Ghost Rider: Spirit of Vengeance doesn’t misstep. No, it drunkenly careens down a trash filled hallway with its ass hanging out, shouting unintelligible obscenities and puking on anybody who even just looks it’s way before slumping into a drunken stupour in the corner, content to sleep in it’s own filth.

This time around we find Nicholas Cage’s Johnny Blaze hiding out in Eastern Europe, barely keeping his Ghost Rider side in check, when he runs into Idris Elba’s Moreau, a cat-eyed French priest of sorts, with an accent straight out of an episode of ‘Alo ‘Alo, who needs Blaze to track down and protect a young boy, Danny Ketch (Fergus Riordan), whom the devil himself (Ciaran Hinds) is after so that he can make the boy his next vessel on earth. Also after the boy is part time gun-runner, full time douche and soon to be superpowered villain, Carrigan aka Blackout (Johnny Whitworth), who happens to have a history with the boy’s mother.

Now lets face it, that story, while certainly not quite Shakespearean, is fairly sufficient for this type of superhero film, especially when you consider that amongst the writing credits you have the guy who wrote Blade and Batman Begins. But here’s the thing: Directors Mark Neveldine and Brian Taylor didn’t make a superhero film. They made a Nicholas Cage Youtube gag reel, shot like an extreme sports music video, with a good smattering of WTF thrown in just for good measure.

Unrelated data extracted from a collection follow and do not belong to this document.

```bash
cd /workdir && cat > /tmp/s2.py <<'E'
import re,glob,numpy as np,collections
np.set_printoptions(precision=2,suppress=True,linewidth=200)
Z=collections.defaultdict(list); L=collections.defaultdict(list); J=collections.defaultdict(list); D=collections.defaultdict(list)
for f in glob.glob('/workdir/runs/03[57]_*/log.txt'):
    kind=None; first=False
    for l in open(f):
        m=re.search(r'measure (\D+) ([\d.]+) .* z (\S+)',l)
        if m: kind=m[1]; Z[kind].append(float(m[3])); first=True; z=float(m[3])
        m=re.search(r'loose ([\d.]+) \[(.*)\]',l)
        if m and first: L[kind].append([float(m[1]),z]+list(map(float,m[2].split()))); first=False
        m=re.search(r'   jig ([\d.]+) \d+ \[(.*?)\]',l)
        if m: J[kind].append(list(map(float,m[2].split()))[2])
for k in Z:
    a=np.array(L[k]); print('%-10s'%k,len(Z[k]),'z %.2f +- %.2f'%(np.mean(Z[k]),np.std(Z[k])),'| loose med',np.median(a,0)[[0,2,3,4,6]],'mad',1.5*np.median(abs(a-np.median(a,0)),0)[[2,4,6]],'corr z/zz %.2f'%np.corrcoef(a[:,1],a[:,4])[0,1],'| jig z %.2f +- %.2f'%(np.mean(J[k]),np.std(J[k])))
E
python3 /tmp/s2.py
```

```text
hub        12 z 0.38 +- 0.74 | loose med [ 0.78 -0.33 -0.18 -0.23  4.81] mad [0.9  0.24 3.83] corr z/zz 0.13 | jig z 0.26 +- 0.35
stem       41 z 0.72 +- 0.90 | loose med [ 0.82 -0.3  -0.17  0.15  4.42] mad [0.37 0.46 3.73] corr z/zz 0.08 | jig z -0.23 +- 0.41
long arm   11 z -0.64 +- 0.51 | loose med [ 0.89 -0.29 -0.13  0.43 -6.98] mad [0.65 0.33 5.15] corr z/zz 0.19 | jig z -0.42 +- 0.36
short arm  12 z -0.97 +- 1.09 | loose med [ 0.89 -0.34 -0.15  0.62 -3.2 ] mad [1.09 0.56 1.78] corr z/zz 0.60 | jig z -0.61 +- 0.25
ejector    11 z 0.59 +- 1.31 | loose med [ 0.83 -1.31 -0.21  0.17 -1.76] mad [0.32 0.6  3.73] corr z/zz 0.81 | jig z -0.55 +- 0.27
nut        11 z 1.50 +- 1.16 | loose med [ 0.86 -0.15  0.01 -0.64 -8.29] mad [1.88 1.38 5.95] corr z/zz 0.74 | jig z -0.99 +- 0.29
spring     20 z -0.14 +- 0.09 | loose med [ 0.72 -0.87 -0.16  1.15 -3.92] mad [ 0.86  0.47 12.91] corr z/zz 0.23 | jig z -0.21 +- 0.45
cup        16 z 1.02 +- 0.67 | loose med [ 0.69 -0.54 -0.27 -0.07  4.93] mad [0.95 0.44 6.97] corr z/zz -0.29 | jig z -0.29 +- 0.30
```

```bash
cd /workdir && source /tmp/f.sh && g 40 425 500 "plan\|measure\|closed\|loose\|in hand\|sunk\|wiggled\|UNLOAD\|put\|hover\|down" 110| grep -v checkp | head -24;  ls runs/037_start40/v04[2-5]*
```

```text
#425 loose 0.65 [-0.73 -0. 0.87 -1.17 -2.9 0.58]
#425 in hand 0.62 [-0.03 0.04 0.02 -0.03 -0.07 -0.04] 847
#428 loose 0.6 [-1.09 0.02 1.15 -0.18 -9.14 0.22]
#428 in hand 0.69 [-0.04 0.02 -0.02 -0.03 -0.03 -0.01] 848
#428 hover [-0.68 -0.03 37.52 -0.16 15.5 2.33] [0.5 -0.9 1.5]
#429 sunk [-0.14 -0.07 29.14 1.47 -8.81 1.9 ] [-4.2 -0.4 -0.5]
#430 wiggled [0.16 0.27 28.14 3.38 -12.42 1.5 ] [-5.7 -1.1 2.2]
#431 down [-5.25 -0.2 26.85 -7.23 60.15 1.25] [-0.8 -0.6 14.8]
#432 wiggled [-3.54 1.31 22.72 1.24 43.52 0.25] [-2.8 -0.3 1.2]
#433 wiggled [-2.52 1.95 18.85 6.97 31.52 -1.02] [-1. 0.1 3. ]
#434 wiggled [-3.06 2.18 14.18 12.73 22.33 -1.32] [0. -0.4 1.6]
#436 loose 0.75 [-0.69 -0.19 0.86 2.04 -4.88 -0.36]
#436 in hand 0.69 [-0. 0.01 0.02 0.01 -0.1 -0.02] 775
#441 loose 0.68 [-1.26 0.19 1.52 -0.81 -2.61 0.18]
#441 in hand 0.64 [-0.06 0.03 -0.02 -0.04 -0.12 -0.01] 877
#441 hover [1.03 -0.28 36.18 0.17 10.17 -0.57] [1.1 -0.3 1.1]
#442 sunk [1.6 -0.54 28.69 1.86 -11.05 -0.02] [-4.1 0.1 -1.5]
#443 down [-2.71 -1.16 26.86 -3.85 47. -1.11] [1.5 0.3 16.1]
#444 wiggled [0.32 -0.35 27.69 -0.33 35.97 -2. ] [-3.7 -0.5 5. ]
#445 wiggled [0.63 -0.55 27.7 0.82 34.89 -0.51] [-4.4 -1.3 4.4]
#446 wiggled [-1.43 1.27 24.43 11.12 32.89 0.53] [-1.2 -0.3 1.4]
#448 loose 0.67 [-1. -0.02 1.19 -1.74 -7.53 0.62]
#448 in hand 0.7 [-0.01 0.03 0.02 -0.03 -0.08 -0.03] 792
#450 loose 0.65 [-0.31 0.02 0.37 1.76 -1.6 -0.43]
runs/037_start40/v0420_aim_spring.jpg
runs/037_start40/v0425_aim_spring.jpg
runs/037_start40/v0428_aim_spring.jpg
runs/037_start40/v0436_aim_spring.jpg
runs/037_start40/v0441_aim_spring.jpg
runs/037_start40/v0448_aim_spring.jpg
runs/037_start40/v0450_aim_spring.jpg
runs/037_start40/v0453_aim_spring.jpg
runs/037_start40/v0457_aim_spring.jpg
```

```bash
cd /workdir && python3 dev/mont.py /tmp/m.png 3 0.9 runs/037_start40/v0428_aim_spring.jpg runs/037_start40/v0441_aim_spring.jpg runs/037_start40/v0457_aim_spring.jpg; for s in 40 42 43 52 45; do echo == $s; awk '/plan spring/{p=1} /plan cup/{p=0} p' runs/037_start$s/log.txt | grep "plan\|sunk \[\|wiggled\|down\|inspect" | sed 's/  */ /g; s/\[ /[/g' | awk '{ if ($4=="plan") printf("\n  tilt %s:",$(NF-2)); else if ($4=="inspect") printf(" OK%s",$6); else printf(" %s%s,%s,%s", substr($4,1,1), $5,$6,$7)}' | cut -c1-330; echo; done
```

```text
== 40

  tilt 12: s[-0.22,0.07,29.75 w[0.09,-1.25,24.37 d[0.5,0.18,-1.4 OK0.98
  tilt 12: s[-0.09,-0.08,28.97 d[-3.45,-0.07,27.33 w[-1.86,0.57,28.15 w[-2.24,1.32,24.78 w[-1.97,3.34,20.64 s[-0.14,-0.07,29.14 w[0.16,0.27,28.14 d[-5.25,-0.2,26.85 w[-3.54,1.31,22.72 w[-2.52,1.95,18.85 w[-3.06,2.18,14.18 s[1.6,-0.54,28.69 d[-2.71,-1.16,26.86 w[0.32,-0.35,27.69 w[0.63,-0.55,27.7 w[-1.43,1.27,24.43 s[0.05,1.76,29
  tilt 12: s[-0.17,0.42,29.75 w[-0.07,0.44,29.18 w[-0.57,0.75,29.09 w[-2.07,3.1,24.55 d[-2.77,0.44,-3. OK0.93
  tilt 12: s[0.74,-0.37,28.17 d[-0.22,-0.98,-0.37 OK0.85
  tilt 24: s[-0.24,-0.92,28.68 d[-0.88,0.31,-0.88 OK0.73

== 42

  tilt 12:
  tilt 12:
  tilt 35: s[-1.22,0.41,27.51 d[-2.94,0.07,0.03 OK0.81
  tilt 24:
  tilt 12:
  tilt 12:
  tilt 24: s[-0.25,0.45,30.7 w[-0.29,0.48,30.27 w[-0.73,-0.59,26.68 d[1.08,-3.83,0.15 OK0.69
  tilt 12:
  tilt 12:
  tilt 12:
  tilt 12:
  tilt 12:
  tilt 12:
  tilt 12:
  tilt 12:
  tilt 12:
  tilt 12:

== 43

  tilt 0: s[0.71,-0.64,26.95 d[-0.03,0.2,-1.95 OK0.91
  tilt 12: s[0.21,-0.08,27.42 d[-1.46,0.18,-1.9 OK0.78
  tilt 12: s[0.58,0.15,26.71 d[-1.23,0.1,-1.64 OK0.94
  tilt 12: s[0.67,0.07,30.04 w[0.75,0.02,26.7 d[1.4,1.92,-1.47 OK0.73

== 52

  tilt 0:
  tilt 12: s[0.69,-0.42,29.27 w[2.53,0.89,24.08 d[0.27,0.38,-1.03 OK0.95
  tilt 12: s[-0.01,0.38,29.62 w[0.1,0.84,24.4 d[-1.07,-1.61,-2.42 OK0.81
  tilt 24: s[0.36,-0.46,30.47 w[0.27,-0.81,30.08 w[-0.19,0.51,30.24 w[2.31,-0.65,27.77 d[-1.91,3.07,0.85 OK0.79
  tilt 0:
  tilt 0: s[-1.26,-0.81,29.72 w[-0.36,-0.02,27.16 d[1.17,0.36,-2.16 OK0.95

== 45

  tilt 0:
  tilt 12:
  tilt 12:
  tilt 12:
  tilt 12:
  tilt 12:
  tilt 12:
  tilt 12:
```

Inexplicable edits and jumpy cinematography abound, and yet for all its frenetic filmmaking, they still somehow manage to make a film that just flatlines the entire way through. There’s no noticeable increase or decrease in pace, it’s all just one gear and that gear is “stupid”. This is due to the fact that Taylor and Neveldine have absolutely no idea of how to piece scenes together into a coherent whole. You just flit from one toothless scene to the next like you’re watching the world’s worst Powerpoint presentation instead of a fully structured film.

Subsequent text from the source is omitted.